The primary contributor to this Nashville hiking and nature blog is constantly starting new articles before he finishes older ones – and that’s probably one of the reasons there have not been more frequent updates to this blog. He has some kind of all-consuming fixation or obsession for writing; maybe the guy has too many interests. (Well, I suppose a compulsion for writing is a good thing for a blogger and writer to have.)
Now that I have been asked to help out with this website, I thought I would add a page that reveals portions of articles, posts, and pages in the making. Included on this page are excerpts from hiking and nature material still being researched and written.
NOTE: If you have a particular interest in any Nashville hiking, nature, or related subjects, we would love to hear about them, and there’s a pretty good chance we will take your advice and write about any relevant topics you’d like to see discussed here. Please leave a comment to let us know!
Posts coming soon
- Tribute to Dr.

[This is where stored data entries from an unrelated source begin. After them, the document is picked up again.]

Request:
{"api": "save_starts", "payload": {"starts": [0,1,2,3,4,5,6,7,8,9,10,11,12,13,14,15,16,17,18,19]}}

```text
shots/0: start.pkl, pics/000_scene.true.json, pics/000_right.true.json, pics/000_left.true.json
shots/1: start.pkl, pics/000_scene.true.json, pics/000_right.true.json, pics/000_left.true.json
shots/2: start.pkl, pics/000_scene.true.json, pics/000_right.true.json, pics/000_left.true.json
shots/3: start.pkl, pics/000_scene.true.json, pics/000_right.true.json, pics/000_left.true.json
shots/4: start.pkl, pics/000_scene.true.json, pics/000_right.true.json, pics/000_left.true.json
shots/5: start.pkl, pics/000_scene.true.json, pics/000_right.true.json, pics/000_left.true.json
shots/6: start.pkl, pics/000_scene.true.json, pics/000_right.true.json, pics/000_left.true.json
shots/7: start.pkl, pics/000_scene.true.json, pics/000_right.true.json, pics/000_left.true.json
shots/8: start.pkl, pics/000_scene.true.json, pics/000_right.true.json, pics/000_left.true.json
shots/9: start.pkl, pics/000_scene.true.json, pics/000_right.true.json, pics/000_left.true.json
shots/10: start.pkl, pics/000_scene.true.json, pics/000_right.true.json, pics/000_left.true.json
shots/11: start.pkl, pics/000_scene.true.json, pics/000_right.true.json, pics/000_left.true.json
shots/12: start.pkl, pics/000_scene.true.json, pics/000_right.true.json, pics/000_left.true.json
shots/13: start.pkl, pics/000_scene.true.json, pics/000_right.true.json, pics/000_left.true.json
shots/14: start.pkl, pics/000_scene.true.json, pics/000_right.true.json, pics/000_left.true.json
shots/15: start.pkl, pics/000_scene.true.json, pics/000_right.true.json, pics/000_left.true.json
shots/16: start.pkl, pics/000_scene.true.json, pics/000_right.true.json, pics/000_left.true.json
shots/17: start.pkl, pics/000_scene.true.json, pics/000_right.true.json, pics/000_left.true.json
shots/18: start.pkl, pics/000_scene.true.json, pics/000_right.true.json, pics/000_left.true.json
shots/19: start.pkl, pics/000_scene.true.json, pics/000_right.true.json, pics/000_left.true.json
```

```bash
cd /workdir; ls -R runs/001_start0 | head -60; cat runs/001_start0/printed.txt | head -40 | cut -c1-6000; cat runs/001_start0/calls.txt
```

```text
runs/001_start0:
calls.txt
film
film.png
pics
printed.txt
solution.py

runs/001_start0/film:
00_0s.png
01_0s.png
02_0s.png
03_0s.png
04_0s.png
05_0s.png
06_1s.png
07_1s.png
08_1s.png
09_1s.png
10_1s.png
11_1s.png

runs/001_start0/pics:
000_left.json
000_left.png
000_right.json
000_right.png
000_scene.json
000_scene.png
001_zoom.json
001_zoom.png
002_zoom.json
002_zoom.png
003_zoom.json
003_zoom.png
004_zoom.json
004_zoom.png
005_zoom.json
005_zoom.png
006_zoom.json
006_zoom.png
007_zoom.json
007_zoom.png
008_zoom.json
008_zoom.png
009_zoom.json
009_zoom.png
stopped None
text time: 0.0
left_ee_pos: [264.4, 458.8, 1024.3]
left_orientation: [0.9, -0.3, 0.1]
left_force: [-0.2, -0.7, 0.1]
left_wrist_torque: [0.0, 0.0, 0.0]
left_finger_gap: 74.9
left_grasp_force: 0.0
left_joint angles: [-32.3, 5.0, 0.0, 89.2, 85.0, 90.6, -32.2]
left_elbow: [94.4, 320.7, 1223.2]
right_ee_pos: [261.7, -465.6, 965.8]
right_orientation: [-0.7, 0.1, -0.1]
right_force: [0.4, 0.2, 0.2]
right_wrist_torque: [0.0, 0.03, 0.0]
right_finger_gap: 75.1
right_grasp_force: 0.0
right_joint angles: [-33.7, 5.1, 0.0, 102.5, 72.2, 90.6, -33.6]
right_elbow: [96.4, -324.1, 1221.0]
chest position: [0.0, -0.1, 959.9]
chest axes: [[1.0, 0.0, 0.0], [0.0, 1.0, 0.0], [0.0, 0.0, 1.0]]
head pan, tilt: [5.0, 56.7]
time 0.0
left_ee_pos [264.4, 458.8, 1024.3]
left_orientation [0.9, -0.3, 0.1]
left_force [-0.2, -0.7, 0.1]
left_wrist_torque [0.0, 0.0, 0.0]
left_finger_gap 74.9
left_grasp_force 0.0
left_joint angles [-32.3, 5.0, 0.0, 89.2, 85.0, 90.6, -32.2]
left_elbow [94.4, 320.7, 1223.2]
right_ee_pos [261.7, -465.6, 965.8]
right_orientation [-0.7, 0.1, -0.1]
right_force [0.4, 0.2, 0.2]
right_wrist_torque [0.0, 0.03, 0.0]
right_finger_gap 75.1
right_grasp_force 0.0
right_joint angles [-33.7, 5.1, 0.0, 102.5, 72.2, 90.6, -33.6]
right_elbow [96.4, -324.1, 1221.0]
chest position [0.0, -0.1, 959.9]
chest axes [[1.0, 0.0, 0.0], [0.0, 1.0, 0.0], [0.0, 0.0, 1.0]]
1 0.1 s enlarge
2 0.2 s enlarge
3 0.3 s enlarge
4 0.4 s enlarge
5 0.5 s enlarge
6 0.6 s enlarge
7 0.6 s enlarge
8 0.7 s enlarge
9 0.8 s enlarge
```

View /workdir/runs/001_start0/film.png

Oliver Yates
- When do lightning bugs emerge in Nashville?
- Measuring the distance from lightning strikes
- Nature photography: editing digital photos with GIMP
- Photo tagging
- Pair of mating gray rat snakes found on deck
- A bike and hike with Mike on Wednesday
- Swinging on the vines at Percy Warner
- Ringneck snake observed during hike at Radnor Lake
- About Greenism
- South Cove 2.0: Radnor Lake’s improved hiking trail
- Alligator snapping turtles: everything you wanted to know
- Gray rat snake
- Ringneck snake
- Alligator snapping turtle
- Common snapping turtle
- Eastern box turtle
- Great blue heron
- Green heron
- Bald eagle
When do the fireflies come out in Nashville?
Tuesday, May 31, 2011
Every spring I come up with a multitude of topic ideas regarding the emergence of various blossoms and creatures throughout this season of greening. And every year I get busy doing other things.
An hour ago, just as it was getting dark, I took a stroll around the block, and I just happened to notice the first fireflies of the season – which reminded me of this neglected group of topics. As I have not been paying close attention to marking the date of the first lightning bugs of the year, they may have been out for a few nights already.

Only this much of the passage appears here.